L'expérience des tribunaux pénaux démontre également que de tels
dysfonctionnements ne peuvent être exclus.
Les Etats-Unis, vous le savez, considèrent, pour leur part, que la protection
offerte par l'article 124 contre les plaintes abusives reste insuffisante.
M. Emmanuel Hamel.
Ils ont raison !
M. Hubert Védrine,
ministre des affaires étrangères.
C'est l'une des raisons pour lesquelles
ils ont rejeté le statut.
Plusieurs pays ont la même position. Mais ce n'est pas la nôtre, car nous
voulons nous inscrire dans le mouvement général.
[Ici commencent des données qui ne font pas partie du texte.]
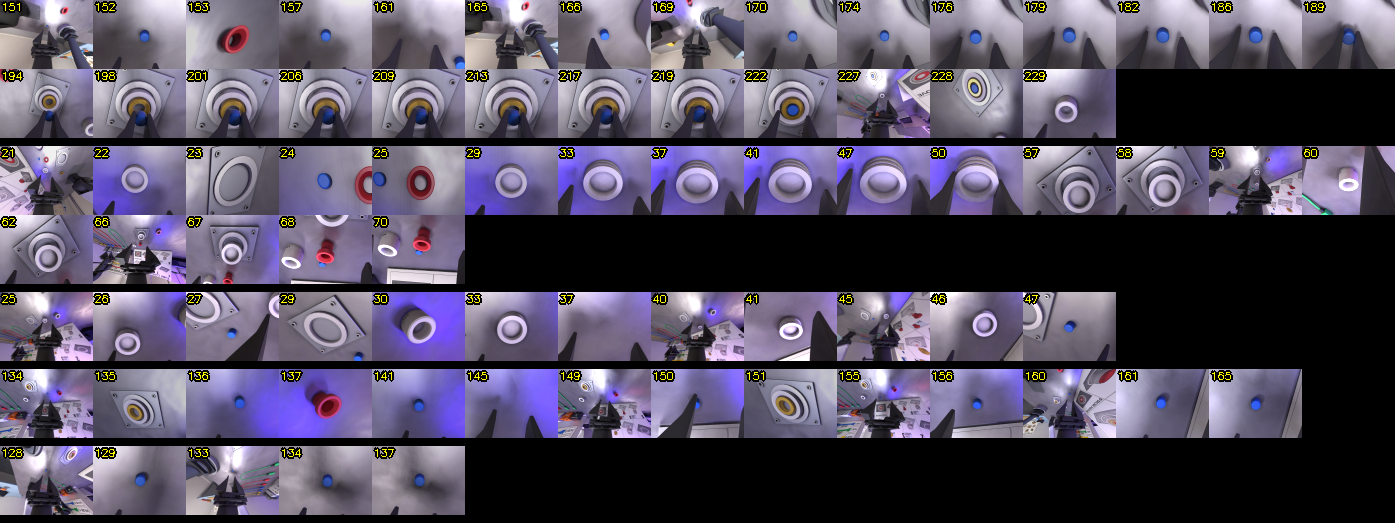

Les Etats-Unis ont d'autres raisons, peut-être moins avouées,...
M. Michel Pelchat.
Moins avouables !
M. Hubert Védrine,
ministre des affaires étrangères.
... et peut-être moins avouables, en
effet, de ne pas signer le statut. Mais, je le répète, ce n'est pas notre
position, excepté sur ce point particulier où nous entendons prendre les
précautions transitoires qui s'imposent.
Pour ma part, j'ai la conviction que cette période transitoire permettra de
vérifier la validité des garanties destinées à éviter les recours abusifs.
Comme je l'ai indiqué à l'Assemblée nationale, et comme l'a confirmé le Premier
ministre devant la Commission nationale consultative des droits de l'homme le
15 mars dernier, la France pourrait d'ailleurs, sans attendre sept ans, si ces
garanties étaient vérifiées de façon convaincante à nos yeux, renoncer à cette
disposition transitoire. L'essentiel est le mouvement d'ensemble, mais qui doit
se faire avec toutes les garanties nécessaires.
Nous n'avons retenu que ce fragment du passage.